I slowly turn back around. “Is that right?”

Her eyes narrow. “Don’t make me open it up and read it out loud to the waitstaff. ’Cause I will, and then you’ll have to face the music.”

I scratch my cheek, which feels oddly bare since shaving. “I’ve never understood that phrase. There’s nothing scary about music.”

“Says the guy who’s afraid of his mail.”

I cock my head. “Must you bust my balls at every given opportunity?”

“Someone needs to.” She smiles, but it’s half-sad. “Just pick it up so I don’t have to listen to Angelo complain about how untidy the desk is, okay?”

Angelo’s incessant need for things to be clean and organized spills over to all areas of the inn, not just his bar. And it is his bar, as he likes to remind everyone.

“I’ll be sure to pick it up today,” I say, wiggling a hinge on the door I’ve just realized is loose. “Anything else?”

“Just the lobby chandelier.” She grins.

I sigh. Chandeliers are a pain in the ass. They’re heavy and cumbersome and contain more wires than any lighting fixture should. I honestly have no idea why people still use them. And by people, I mean Ellen.

Her grin widens.

“You don’t have to look so amused,” I say.

“Oh, but I do,” she says. “I find the look on your face right now very amusing.”

Ellen knows of my severe distaste for her choice in lighting fixtures. She doesn’t care. It’s pretty and it adds charm, she says. There’s nothing charming about a five-hundred-pound hanging lantern.

“Whatever,” I say, moving down the hall. “I’ll fix your precious chandelier.”

“I love you!” she calls after me.

I shake my head but can’t help smiling.

After turning off the main electricity, I retrieve the inn’s only ladder from the maintenance closet and set it up in the lobby beneath the chandelier. It wobbles as I climb to the top, and I make a mental note to add “ladder” to Ellen’s New Crap list.
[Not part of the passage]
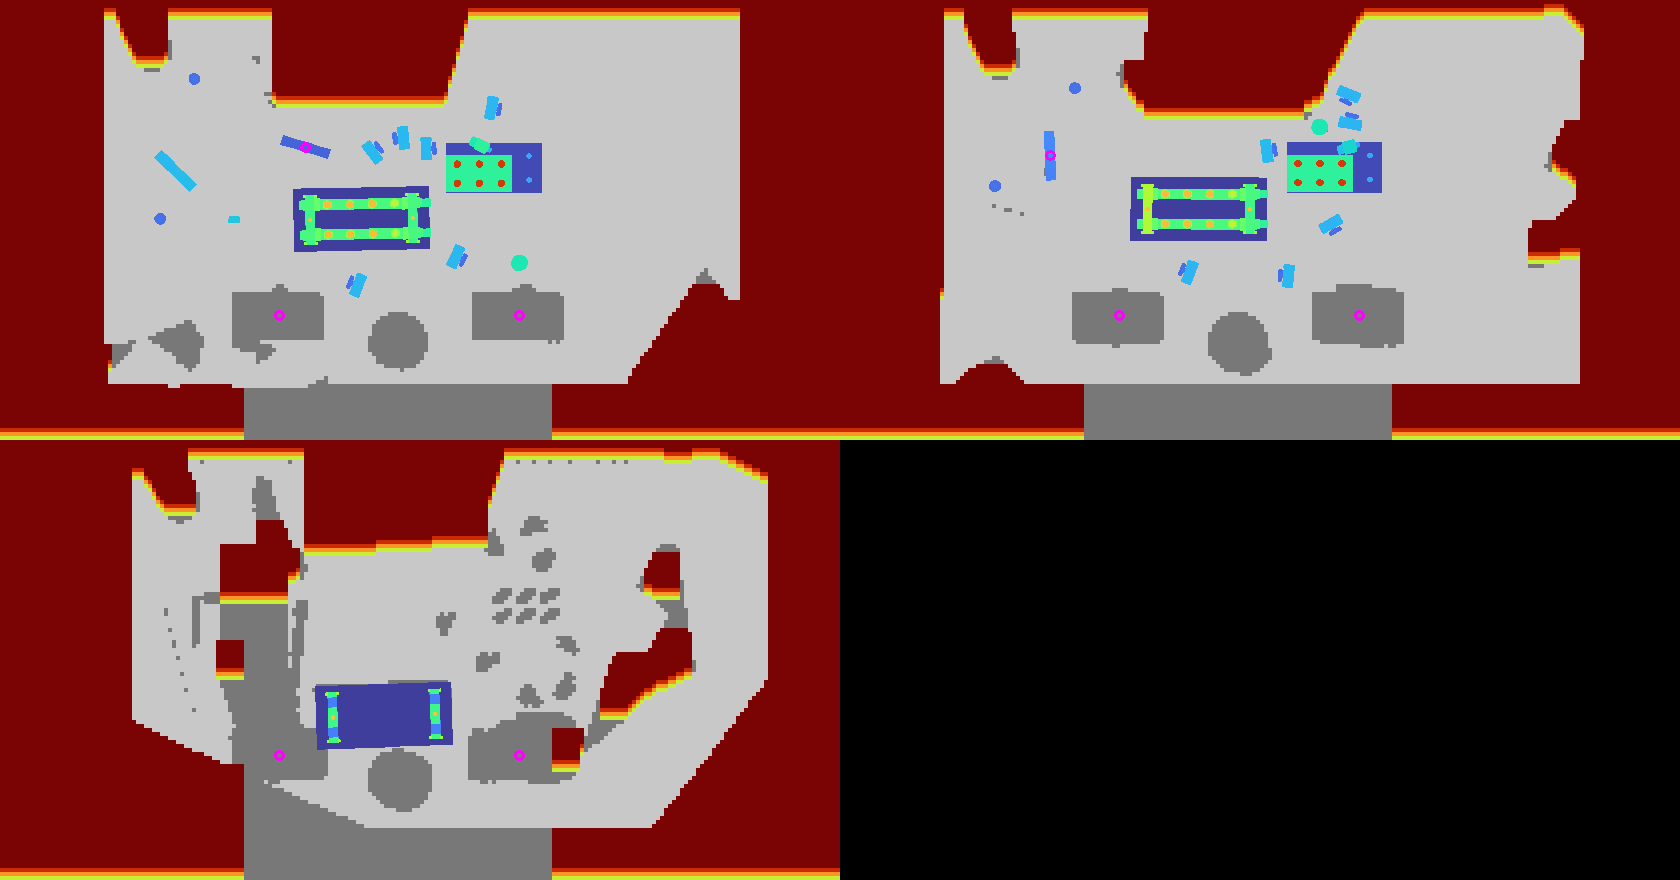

This one is probably older than the alarm system.

I carefully begin unhooking a few chandelier wires under the close and obnoxious scrutiny of one of the inn regulars, Earl Whethers.

I’m not sure what it is that draws retired men to my side while I’m fixing things—maybe they find handiwork fascinating, or maybe they’re horribly bored—but I sometimes feel like the Willow Inn sideshow.

Take Earl for instance. He’s pulled up a chair in the lobby and is now watching my every movement with expectant eyes.

And for my next act, I shall fall from this prehistoric climbing contraption and break both legs—with no hands, because they’ll be dangling from this hanging candelabrum after being torn from my body during my amazing fall!

I should set out a tip jar.

Earl scratches his white-whiskered chin. “You sure you know what you’re doing, son?”

“Yes, sir.”

The skin around his faded blue eyes crinkles as he squints up at me. “You look too young to be running the maintenance around here. How old are ya?” He crosses his arms over his short and stocky frame, once probably stacked with muscle, and leans back. His balding head shines a bit in the light streaming in from the lobby windows.

“Almost twenty-one,” I say, shifting the chandelier to my left arm and clenching my jaw under its weight. I find the problem wire and slowly untangle it from the others.

“Did you disconnect the electricity before climbing up there?”